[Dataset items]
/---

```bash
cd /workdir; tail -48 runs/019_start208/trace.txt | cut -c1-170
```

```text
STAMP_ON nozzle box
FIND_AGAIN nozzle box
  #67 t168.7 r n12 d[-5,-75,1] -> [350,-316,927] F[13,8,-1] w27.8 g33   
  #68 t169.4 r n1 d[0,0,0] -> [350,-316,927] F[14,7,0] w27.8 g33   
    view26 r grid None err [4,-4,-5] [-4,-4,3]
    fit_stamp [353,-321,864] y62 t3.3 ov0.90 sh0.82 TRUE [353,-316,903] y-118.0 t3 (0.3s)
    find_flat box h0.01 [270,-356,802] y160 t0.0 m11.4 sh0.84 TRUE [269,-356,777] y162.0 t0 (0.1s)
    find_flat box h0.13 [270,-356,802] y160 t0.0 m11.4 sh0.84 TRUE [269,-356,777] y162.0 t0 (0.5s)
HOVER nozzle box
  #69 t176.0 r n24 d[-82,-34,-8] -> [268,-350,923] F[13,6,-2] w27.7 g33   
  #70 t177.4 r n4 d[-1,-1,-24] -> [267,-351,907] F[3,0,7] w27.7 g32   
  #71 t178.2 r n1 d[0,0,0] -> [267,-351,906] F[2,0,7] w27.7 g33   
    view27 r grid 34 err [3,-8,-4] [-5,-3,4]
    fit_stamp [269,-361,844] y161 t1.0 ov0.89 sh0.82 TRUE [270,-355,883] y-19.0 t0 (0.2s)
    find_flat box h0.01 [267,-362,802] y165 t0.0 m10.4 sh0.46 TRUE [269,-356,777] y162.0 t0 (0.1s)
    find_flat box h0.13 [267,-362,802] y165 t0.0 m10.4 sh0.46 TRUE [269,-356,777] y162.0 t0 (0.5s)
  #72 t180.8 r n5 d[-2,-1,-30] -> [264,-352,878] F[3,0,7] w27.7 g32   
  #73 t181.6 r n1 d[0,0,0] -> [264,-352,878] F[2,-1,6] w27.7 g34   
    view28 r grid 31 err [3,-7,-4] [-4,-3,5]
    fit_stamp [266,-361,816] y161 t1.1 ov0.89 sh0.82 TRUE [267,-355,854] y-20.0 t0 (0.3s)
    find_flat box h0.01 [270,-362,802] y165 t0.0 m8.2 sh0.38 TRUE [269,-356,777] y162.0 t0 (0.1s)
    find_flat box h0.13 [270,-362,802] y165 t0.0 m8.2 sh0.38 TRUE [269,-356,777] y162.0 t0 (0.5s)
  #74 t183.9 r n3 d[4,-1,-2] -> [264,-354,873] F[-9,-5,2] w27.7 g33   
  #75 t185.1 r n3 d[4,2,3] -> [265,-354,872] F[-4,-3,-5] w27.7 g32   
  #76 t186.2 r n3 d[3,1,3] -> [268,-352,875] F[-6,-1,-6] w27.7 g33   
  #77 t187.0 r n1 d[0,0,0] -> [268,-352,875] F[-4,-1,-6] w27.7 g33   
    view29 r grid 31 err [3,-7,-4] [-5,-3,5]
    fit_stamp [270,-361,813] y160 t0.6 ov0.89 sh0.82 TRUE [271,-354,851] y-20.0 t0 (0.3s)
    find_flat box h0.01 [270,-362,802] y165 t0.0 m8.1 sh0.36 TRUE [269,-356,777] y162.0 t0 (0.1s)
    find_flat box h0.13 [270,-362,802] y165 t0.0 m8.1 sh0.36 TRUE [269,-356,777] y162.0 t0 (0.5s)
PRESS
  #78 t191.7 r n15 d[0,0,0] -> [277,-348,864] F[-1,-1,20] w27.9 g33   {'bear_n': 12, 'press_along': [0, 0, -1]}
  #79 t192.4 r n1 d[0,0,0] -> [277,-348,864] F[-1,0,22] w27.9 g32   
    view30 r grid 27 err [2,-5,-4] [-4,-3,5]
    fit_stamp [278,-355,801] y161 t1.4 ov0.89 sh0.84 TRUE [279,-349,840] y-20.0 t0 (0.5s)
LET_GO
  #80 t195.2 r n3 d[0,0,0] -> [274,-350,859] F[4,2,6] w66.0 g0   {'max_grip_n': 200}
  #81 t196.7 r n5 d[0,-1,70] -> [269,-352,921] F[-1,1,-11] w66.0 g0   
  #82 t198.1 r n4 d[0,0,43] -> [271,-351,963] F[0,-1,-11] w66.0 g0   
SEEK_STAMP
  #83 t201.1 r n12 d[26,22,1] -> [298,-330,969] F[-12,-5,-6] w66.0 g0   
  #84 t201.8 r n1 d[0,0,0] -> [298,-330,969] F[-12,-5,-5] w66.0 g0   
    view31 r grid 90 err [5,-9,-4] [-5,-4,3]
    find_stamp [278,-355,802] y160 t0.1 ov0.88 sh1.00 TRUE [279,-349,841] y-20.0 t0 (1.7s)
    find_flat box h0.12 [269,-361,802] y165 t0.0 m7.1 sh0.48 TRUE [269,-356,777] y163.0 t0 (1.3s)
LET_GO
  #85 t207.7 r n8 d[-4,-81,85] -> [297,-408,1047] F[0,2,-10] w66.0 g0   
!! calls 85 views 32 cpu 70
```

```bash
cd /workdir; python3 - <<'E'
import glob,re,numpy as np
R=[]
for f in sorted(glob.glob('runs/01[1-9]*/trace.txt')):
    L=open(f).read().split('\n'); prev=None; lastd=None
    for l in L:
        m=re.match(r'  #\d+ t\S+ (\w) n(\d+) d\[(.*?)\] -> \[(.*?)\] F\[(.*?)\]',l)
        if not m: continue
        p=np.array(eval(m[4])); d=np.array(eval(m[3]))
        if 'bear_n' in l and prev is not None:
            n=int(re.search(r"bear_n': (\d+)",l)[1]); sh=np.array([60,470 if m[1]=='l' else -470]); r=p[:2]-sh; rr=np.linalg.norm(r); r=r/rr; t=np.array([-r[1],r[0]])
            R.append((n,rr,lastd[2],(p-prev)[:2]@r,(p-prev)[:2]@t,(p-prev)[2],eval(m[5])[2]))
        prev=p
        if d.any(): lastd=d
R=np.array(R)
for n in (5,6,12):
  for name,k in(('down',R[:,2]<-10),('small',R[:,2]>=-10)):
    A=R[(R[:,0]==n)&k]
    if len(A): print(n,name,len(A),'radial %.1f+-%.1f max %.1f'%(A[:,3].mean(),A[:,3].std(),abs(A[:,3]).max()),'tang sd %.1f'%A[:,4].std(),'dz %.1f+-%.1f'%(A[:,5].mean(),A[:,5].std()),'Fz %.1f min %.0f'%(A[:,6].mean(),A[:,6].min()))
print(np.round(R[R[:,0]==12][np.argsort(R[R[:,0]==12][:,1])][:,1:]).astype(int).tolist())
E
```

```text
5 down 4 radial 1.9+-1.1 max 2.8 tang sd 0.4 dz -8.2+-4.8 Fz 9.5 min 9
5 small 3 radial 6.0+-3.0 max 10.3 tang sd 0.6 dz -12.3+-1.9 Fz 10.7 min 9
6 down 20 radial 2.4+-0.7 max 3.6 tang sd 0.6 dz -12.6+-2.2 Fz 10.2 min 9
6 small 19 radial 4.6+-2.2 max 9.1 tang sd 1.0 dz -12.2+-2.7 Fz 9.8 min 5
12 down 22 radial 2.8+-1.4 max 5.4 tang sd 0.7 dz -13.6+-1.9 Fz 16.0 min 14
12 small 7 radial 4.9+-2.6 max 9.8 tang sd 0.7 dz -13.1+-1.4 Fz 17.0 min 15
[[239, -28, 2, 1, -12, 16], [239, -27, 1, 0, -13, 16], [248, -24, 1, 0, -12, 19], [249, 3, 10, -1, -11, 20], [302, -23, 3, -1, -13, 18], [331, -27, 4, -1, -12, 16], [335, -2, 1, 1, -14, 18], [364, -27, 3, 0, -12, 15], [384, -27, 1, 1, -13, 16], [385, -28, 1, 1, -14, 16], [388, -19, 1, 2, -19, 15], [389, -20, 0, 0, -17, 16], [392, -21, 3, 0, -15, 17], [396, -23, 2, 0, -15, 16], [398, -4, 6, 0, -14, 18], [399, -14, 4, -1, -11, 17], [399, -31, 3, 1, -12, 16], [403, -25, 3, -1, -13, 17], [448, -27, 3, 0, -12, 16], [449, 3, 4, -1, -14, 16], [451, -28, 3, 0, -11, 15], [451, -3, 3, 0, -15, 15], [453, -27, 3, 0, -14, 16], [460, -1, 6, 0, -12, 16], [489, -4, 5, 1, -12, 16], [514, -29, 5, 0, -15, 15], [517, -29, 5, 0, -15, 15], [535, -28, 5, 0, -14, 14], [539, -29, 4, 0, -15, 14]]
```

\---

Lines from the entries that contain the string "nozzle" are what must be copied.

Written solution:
STAMP_ON nozzle box
FIND_AGAIN nozzle box
HOVER nozzle box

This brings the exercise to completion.